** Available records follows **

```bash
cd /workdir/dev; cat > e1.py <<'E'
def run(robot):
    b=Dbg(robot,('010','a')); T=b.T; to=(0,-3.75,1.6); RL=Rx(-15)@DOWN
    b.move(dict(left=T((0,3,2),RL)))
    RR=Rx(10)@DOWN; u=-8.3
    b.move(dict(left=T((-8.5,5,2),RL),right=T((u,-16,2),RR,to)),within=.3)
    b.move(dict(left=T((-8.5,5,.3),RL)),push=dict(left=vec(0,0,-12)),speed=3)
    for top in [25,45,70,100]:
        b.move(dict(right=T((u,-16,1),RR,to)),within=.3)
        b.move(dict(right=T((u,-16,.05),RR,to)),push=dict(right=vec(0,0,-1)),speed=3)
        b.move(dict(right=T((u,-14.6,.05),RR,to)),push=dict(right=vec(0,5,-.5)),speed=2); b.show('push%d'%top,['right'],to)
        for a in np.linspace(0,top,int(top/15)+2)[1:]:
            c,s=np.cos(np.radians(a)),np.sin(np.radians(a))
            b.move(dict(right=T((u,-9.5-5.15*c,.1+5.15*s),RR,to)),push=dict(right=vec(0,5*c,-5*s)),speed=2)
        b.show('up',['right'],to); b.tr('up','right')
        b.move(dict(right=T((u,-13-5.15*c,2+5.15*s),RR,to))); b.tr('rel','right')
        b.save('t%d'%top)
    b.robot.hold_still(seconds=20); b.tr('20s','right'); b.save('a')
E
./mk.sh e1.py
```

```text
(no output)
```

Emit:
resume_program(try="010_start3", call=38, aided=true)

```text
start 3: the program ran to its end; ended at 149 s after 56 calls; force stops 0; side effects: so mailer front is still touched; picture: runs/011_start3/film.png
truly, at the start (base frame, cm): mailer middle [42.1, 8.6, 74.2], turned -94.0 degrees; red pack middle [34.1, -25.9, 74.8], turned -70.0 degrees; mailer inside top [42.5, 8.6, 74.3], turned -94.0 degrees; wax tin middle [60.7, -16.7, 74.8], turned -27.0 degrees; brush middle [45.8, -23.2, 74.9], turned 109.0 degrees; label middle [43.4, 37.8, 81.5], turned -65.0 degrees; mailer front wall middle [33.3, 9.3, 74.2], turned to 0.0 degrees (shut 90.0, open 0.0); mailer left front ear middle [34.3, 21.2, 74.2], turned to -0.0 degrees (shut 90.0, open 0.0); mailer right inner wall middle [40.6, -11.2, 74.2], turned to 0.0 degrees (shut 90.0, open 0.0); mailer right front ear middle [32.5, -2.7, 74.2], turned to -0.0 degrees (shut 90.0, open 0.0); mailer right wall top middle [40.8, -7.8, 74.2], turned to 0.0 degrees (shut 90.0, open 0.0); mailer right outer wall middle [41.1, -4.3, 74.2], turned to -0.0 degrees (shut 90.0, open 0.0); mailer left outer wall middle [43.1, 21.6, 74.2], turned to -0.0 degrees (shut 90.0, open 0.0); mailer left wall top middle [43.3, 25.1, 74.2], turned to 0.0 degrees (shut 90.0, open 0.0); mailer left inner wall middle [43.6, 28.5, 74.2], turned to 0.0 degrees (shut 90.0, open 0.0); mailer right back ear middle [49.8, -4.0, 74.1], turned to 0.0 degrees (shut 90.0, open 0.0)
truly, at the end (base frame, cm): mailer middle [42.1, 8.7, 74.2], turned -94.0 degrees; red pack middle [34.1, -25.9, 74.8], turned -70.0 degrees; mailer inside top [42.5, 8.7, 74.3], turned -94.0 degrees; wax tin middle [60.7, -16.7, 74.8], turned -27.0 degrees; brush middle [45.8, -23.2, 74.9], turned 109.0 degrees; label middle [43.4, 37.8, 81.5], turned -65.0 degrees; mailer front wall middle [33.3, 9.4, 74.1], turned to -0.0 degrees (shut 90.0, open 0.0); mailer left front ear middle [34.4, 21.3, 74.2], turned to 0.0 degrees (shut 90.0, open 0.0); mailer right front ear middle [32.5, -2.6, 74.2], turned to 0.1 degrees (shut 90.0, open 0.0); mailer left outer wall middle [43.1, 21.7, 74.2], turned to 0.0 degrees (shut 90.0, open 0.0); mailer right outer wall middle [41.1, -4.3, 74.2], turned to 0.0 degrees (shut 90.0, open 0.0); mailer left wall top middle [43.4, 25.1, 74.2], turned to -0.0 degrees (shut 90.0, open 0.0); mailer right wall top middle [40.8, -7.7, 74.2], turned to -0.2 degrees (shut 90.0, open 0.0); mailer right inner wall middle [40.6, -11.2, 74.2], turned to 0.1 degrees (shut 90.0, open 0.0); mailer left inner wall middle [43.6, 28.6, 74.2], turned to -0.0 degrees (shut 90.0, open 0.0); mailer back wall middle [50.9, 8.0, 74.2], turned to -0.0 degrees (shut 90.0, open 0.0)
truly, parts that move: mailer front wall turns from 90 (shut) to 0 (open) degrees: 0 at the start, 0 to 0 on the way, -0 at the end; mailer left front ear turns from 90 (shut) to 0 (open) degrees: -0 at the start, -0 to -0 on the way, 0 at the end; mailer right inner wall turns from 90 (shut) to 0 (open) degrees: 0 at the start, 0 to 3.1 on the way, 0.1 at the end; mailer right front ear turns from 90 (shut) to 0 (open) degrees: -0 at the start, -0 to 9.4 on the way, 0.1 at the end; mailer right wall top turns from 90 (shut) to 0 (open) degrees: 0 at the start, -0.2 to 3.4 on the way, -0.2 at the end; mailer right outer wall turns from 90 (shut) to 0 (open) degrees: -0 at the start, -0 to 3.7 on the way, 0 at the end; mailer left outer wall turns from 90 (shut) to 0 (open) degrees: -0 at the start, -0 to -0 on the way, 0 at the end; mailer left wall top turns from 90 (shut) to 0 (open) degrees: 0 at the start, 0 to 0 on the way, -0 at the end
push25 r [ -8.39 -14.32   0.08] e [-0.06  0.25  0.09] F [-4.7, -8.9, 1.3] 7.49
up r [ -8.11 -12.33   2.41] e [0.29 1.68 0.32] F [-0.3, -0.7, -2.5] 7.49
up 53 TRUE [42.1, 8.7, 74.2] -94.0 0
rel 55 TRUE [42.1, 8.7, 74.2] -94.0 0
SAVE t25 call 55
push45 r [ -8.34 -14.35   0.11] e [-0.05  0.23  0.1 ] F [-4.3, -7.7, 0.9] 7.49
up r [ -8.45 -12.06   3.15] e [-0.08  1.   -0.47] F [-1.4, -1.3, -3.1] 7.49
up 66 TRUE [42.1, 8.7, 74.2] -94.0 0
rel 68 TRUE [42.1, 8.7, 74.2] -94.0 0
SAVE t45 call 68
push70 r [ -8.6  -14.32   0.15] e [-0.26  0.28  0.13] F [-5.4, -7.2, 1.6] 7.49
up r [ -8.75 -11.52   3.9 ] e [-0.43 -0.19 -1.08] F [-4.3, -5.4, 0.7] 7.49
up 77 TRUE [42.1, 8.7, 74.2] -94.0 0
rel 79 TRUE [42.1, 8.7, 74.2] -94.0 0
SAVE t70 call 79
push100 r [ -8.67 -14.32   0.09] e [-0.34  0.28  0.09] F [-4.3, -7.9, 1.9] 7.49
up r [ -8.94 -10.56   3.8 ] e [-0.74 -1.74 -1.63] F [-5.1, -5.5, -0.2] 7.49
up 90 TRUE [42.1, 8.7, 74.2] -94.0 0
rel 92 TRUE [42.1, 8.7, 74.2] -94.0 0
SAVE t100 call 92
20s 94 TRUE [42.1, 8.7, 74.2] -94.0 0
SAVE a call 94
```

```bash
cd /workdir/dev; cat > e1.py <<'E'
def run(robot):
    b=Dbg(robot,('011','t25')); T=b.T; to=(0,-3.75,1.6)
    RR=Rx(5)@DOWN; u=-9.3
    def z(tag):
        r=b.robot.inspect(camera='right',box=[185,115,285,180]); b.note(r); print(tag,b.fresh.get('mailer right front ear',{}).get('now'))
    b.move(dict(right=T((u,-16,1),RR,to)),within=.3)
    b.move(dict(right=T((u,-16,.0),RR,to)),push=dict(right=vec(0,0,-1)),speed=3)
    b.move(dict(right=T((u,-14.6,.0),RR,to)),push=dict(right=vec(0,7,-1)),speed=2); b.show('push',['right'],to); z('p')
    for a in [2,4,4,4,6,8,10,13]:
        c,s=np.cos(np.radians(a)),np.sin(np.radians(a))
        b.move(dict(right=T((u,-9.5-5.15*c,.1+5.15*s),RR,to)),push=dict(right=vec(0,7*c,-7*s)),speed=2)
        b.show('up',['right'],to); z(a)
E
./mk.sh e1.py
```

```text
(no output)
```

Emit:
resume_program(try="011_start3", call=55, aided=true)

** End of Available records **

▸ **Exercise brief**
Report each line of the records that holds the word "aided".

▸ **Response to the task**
resume_program(try="010_start3", call=38, aided=true)
resume_program(try="011_start3", call=55, aided=true)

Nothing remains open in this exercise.